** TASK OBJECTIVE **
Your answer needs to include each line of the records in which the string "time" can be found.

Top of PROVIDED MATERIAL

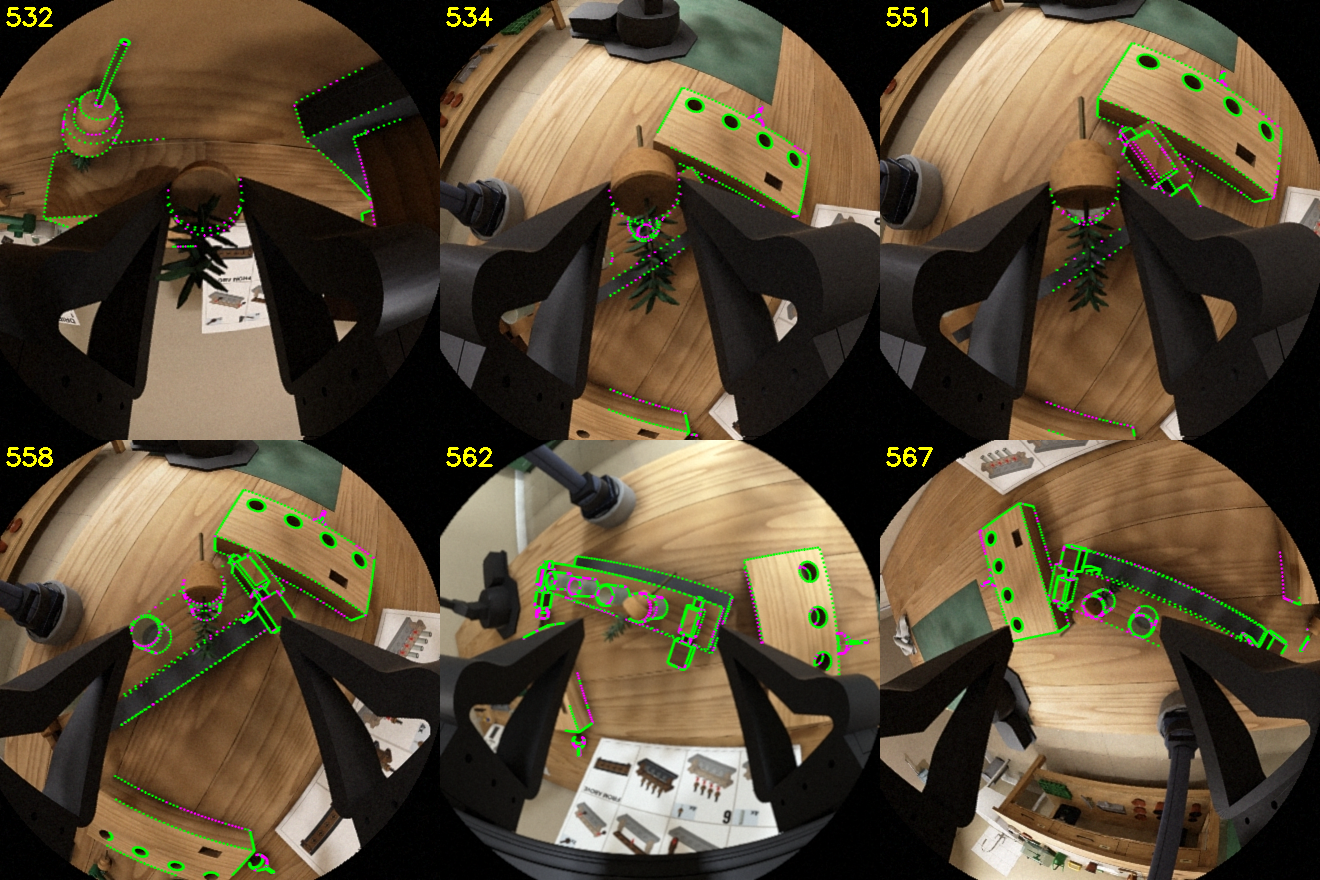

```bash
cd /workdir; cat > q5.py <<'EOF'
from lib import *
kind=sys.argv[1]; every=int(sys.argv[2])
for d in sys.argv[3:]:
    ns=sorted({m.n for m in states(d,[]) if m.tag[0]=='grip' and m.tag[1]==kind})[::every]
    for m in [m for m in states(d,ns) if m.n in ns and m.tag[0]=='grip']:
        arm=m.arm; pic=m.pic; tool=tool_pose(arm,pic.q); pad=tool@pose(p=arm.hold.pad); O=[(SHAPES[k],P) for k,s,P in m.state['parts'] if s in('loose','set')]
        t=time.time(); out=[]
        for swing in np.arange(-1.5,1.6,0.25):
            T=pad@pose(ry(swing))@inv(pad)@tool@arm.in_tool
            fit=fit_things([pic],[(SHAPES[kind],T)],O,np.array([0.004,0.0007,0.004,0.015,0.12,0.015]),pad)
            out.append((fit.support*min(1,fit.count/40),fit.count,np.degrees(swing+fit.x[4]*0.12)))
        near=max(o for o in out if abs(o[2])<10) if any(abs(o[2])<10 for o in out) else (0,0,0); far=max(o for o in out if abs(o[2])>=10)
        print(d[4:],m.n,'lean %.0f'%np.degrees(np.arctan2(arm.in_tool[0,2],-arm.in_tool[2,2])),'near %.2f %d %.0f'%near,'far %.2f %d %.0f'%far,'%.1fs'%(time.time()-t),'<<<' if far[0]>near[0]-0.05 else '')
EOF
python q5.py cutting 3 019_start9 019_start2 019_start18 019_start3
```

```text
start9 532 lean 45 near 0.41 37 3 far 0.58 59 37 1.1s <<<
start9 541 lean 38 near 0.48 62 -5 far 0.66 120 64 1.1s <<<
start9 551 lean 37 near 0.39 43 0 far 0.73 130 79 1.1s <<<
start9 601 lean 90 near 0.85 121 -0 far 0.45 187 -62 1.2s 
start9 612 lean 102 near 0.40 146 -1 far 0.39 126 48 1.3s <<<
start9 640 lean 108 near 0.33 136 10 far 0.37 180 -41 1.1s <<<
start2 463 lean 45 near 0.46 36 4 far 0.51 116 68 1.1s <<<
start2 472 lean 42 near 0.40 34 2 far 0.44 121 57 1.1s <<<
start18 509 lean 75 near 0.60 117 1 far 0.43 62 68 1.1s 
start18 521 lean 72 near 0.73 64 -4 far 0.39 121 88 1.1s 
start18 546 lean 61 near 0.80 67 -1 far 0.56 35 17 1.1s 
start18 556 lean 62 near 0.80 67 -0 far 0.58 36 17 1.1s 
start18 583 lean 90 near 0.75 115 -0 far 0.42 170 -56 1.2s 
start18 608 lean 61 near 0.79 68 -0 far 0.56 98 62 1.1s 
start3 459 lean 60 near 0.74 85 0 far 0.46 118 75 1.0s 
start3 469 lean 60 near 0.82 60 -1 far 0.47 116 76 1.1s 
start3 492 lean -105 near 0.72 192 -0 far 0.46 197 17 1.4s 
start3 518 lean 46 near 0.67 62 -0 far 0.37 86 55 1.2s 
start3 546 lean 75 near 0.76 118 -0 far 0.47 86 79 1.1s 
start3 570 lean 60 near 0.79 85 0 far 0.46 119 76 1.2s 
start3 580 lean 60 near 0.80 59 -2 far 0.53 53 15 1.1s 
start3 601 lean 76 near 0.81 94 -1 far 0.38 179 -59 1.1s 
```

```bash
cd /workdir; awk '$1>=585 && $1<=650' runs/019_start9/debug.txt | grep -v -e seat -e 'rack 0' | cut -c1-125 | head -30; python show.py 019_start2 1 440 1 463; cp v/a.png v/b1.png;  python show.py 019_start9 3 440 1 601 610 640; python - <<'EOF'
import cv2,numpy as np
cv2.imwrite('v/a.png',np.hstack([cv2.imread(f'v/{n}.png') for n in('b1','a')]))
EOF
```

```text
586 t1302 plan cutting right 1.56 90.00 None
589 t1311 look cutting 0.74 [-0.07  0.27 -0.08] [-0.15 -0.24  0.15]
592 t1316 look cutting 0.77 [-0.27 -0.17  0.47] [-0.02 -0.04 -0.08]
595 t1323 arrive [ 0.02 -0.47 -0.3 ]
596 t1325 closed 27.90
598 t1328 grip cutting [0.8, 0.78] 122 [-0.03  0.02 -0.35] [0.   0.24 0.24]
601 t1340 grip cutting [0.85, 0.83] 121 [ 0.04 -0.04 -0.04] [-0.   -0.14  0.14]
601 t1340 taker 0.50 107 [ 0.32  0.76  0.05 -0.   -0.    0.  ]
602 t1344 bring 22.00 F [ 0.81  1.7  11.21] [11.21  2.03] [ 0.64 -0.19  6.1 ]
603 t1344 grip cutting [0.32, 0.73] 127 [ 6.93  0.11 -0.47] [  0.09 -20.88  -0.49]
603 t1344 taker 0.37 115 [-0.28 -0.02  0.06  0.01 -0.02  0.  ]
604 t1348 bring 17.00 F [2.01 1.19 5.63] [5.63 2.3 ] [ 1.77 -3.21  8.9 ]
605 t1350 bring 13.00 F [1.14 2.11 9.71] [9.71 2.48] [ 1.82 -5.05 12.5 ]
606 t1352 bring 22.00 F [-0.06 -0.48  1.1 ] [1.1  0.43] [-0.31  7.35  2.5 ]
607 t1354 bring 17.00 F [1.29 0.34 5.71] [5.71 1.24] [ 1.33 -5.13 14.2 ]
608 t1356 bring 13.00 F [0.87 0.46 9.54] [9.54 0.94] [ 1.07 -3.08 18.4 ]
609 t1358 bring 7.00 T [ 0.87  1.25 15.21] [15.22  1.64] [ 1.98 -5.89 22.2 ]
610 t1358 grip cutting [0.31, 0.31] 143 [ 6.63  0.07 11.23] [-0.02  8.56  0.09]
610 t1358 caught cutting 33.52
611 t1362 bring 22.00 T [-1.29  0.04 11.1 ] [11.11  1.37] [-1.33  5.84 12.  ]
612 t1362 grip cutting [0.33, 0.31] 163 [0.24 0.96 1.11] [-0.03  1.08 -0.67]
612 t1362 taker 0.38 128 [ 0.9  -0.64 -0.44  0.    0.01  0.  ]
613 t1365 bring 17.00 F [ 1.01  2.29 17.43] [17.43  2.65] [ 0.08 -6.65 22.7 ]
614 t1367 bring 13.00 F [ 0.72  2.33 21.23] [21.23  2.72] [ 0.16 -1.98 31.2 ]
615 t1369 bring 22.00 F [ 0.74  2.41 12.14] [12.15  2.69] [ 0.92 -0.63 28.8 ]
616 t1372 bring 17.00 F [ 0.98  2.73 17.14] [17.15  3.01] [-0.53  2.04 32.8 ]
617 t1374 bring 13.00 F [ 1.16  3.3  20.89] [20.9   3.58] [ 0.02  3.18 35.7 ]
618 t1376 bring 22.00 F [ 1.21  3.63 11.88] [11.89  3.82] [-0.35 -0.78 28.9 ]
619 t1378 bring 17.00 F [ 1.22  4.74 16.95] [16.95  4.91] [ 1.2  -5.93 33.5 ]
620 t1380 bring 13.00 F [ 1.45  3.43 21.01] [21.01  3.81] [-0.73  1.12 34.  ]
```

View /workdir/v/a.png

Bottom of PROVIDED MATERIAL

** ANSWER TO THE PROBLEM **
        t=time.time(); out=[]
        print(d[4:],m.n,'lean %.0f'%np.degrees(np.arctan2(arm.in_tool[0,2],-arm.in_tool[2,2])),'near %.2f %d %.0f'%near,'far %.2f %d %.0f'%far,'%.1fs'%(time.time()-t),'<<<' if far[0]>near[0]-0.05 else '')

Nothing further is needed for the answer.